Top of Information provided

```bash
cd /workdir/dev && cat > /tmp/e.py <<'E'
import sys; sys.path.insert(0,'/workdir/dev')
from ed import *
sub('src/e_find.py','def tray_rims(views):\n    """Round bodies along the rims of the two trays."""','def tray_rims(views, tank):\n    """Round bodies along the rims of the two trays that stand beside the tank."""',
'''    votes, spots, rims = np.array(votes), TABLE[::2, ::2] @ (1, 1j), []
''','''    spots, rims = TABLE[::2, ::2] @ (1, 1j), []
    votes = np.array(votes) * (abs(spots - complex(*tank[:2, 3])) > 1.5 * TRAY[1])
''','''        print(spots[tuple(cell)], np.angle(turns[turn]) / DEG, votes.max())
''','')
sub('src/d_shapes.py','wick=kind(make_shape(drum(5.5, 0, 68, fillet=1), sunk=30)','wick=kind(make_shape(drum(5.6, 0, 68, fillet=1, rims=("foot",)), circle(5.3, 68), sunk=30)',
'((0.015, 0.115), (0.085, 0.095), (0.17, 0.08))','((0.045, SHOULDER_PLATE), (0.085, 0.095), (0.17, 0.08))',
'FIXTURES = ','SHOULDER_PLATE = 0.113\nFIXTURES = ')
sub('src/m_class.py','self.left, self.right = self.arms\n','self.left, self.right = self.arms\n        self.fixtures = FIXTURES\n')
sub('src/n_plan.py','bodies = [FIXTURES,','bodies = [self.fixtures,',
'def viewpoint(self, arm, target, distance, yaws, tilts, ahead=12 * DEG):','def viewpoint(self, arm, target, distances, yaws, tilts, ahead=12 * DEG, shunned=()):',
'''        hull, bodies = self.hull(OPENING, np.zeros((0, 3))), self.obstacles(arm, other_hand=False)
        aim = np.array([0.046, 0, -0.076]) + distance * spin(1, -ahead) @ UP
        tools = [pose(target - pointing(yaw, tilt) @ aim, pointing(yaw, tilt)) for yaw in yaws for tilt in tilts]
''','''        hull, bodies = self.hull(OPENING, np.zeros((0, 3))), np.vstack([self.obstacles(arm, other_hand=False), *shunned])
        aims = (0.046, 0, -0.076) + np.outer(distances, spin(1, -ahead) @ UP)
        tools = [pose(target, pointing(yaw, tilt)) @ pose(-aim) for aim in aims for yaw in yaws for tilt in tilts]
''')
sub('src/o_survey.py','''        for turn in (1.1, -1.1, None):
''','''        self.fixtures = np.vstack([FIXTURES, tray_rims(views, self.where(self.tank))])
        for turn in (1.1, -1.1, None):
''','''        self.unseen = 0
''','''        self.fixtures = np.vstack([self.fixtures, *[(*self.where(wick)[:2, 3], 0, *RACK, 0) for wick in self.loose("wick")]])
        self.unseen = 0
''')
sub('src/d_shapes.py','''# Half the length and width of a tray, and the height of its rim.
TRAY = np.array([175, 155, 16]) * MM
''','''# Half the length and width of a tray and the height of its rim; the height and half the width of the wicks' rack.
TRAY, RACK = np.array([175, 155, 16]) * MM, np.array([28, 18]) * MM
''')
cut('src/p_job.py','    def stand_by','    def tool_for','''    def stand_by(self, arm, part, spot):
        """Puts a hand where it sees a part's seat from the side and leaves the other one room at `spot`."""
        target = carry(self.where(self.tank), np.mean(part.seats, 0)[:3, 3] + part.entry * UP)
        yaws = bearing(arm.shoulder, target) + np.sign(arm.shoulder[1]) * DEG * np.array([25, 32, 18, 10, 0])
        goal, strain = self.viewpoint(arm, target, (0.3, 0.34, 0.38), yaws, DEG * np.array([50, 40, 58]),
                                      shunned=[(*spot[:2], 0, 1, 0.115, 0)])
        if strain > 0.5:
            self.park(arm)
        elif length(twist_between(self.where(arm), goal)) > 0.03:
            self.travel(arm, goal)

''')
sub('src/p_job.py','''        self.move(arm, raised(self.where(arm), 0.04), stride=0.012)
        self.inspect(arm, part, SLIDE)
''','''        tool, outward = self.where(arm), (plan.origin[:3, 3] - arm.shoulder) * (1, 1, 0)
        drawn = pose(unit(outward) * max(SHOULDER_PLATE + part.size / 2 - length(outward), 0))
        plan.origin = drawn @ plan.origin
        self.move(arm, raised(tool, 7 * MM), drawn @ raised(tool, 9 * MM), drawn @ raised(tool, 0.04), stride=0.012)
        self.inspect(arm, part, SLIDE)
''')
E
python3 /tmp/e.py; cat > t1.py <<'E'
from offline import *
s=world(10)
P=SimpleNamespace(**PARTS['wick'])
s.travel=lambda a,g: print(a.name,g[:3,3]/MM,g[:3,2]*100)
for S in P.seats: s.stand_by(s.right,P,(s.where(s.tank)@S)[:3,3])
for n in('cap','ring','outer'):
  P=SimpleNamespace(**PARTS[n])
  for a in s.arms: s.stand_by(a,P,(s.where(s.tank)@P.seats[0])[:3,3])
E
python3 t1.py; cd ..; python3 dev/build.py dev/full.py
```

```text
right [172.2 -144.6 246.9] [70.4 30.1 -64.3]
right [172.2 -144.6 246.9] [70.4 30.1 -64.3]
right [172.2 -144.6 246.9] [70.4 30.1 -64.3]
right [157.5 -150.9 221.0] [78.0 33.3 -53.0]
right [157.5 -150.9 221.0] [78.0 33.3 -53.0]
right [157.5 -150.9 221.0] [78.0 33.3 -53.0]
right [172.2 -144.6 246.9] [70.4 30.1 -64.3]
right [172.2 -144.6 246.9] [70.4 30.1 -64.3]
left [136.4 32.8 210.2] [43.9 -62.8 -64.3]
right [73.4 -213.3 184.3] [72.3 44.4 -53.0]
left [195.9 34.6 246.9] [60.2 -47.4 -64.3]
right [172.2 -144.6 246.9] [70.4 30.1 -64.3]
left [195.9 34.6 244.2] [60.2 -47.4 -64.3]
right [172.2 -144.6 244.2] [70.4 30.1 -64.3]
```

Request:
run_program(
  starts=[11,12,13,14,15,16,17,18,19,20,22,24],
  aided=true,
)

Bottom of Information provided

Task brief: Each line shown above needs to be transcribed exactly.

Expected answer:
```bash
cd /workdir/dev && cat > /tmp/e.py <<'E'
import sys; sys.path.insert(0,'/workdir/dev')
from ed import *
sub('src/e_find.py','def tray_rims(views):\n    """Round bodies along the rims of the two trays."""','def tray_rims(views, tank):\n    """Round bodies along the rims of the two trays that stand beside the tank."""',
'''    votes, spots, rims = np.array(votes), TABLE[::2, ::2] @ (1, 1j), []
''','''    spots, rims = TABLE[::2, ::2] @ (1, 1j), []
    votes = np.array(votes) * (abs(spots - complex(*tank[:2, 3])) > 1.5 * TRAY[1])
''','''        print(spots[tuple(cell)], np.angle(turns[turn]) / DEG, votes.max())
''','')
sub('src/d_shapes.py','wick=kind(make_shape(drum(5.5, 0, 68, fillet=1), sunk=30)','wick=kind(make_shape(drum(5.6, 0, 68, fillet=1, rims=("foot",)), circle(5.3, 68), sunk=30)',
'((0.015, 0.115), (0.085, 0.095), (0.17, 0.08))','((0.045, SHOULDER_PLATE), (0.085, 0.095), (0.17, 0.08))',
'FIXTURES = ','SHOULDER_PLATE = 0.113\nFIXTURES = ')
sub('src/m_class.py','self.left, self.right = self.arms\n','self.left, self.right = self.arms\n        self.fixtures = FIXTURES\n')
sub('src/n_plan.py','bodies = [FIXTURES,','bodies = [self.fixtures,',
'def viewpoint(self, arm, target, distance, yaws, tilts, ahead=12 * DEG):','def viewpoint(self, arm, target, distances, yaws, tilts, ahead=12 * DEG, shunned=()):',
'''        hull, bodies = self.hull(OPENING, np.zeros((0, 3))), self.obstacles(arm, other_hand=False)
        aim = np.array([0.046, 0, -0.076]) + distance * spin(1, -ahead) @ UP
        tools = [pose(target - pointing(yaw, tilt) @ aim, pointing(yaw, tilt)) for yaw in yaws for tilt in tilts]
''','''        hull, bodies = self.hull(OPENING, np.zeros((0, 3))), np.vstack([self.obstacles(arm, other_hand=False), *shunned])
        aims = (0.046, 0, -0.076) + np.outer(distances, spin(1, -ahead) @ UP)
        tools = [pose(target, pointing(yaw, tilt)) @ pose(-aim) for aim in aims for yaw in yaws for tilt in tilts]
''')
sub('src/o_survey.py','''        for turn in (1.1, -1.1, None):
''','''        self.fixtures = np.vstack([FIXTURES, tray_rims(views, self.where(self.tank))])
        for turn in (1.1, -1.1, None):
''','''        self.unseen = 0
''','''        self.fixtures = np.vstack([self.fixtures, *[(*self.where(wick)[:2, 3], 0, *RACK, 0) for wick in self.loose("wick")]])
        self.unseen = 0
''')
sub('src/d_shapes.py','''# Half the length and width of a tray, and the height of its rim.
TRAY = np.array([175, 155, 16]) * MM
''','''# Half the length and width of a tray and the height of its rim; the height and half the width of the wicks' rack.
TRAY, RACK = np.array([175, 155, 16]) * MM, np.array([28, 18]) * MM
''')
cut('src/p_job.py','    def stand_by','    def tool_for','''    def stand_by(self, arm, part, spot):
        """Puts a hand where it sees a part's seat from the side and leaves the other one room at `spot`."""
        target = carry(self.where(self.tank), np.mean(part.seats, 0)[:3, 3] + part.entry * UP)
        yaws = bearing(arm.shoulder, target) + np.sign(arm.shoulder[1]) * DEG * np.array([25, 32, 18, 10, 0])
        goal, strain = self.viewpoint(arm, target, (0.3, 0.34, 0.38), yaws, DEG * np.array([50, 40, 58]),
                                      shunned=[(*spot[:2], 0, 1, 0.115, 0)])
        if strain > 0.5:
            self.park(arm)
        elif length(twist_between(self.where(arm), goal)) > 0.03:
            self.travel(arm, goal)

''')
sub('src/p_job.py','''        self.move(arm, raised(self.where(arm), 0.04), stride=0.012)
        self.inspect(arm, part, SLIDE)
''','''        tool, outward = self.where(arm), (plan.origin[:3, 3] - arm.shoulder) * (1, 1, 0)
        drawn = pose(unit(outward) * max(SHOULDER_PLATE + part.size / 2 - length(outward), 0))
        plan.origin = drawn @ plan.origin
        self.move(arm, raised(tool, 7 * MM), drawn @ raised(tool, 9 * MM), drawn @ raised(tool, 0.04), stride=0.012)
        self.inspect(arm, part, SLIDE)
''')
E
python3 /tmp/e.py; cat > t1.py <<'E'
from offline import *
s=world(10)
P=SimpleNamespace(**PARTS['wick'])
s.travel=lambda a,g: print(a.name,g[:3,3]/MM,g[:3,2]*100)
for S in P.seats: s.stand_by(s.right,P,(s.where(s.tank)@S)[:3,3])
for n in('cap','ring','outer'):
  P=SimpleNamespace(**PARTS[n])
  for a in s.arms: s.stand_by(a,P,(s.where(s.tank)@P.seats[0])[:3,3])
E
python3 t1.py; cd ..; python3 dev/build.py dev/full.py
```

```text
right [172.2 -144.6 246.9] [70.4 30.1 -64.3]
right [172.2 -144.6 246.9] [70.4 30.1 -64.3]
right [172.2 -144.6 246.9] [70.4 30.1 -64.3]
right [157.5 -150.9 221.0] [78.0 33.3 -53.0]
right [157.5 -150.9 221.0] [78.0 33.3 -53.0]
right [157.5 -150.9 221.0] [78.0 33.3 -53.0]
right [172.2 -144.6 246.9] [70.4 30.1 -64.3]
right [172.2 -144.6 246.9] [70.4 30.1 -64.3]
left [136.4 32.8 210.2] [43.9 -62.8 -64.3]
right [73.4 -213.3 184.3] [72.3 44.4 -53.0]
left [195.9 34.6 246.9] [60.2 -47.4 -64.3]
right [172.2 -144.6 246.9] [70.4 30.1 -64.3]
left [195.9 34.6 244.2] [60.2 -47.4 -64.3]
right [172.2 -144.6 244.2] [70.4 30.1 -64.3]
```

Request:
run_program(
  starts=[11,12,13,14,15,16,17,18,19,20,22,24],
  aided=true,
)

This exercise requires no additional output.